Poisoning of Hydrogen Dissociation at Pd (100) by Adsorbed Sulfur Studied by ab initio Quantum Dynamics and ab initio Molecular Dynamics

TL;DR

This study uses advanced quantum and molecular dynamics simulations to investigate how sulfur coverage on Pd (100) surfaces affects hydrogen dissociation, revealing complex dynamics and challenging previous simplified models.

Contribution

It provides a comprehensive ab initio analysis of hydrogen dissociation on sulfur-covered Pd (100), highlighting the importance of full degrees of freedom and complex PES effects.

Findings

Strongly corrugated potential energy surface influences dissociation

Tunneling and zero-point vibrations significantly affect dynamics

Traditional low-dimensional models may be invalid

Abstract

We report calculations of the dissociative adsorption of H_2 at Pd (100) covered with 1/4 monolayer of sulfur using quantum dynamics as well as molecular dynamics and taking all six degrees of freedom of the two H atoms fully into account.
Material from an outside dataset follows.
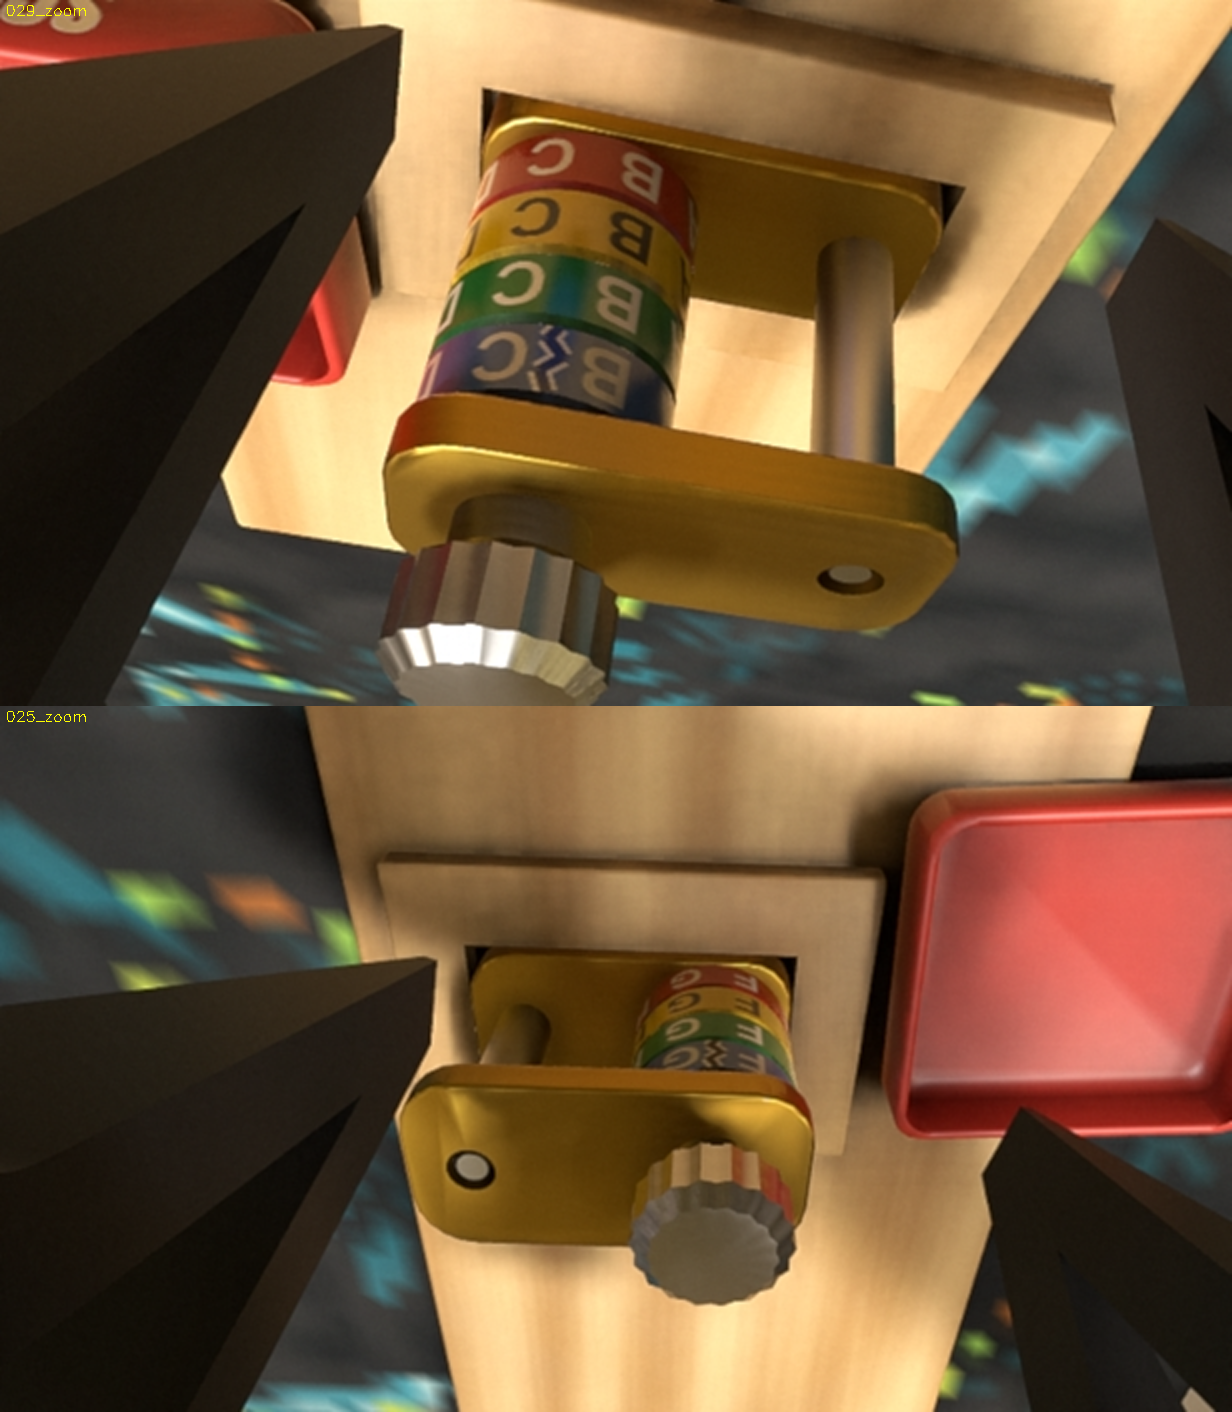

The ab initio potential-energy surface (PES) is found to be very strongly corrugated. In particular we discuss the influence of tunneling, zero-point vibrations, localization of the nuclei's wave function when narrow valleys of the PES are passed, steering of the approaching H_2 molecules towards low energy barrier configurations, and the time scales of the center of mass motion and the other degrees of freedom. Several ``established'' concepts, which were derived from low-dimensional dynamical studies, are shown to be not valid.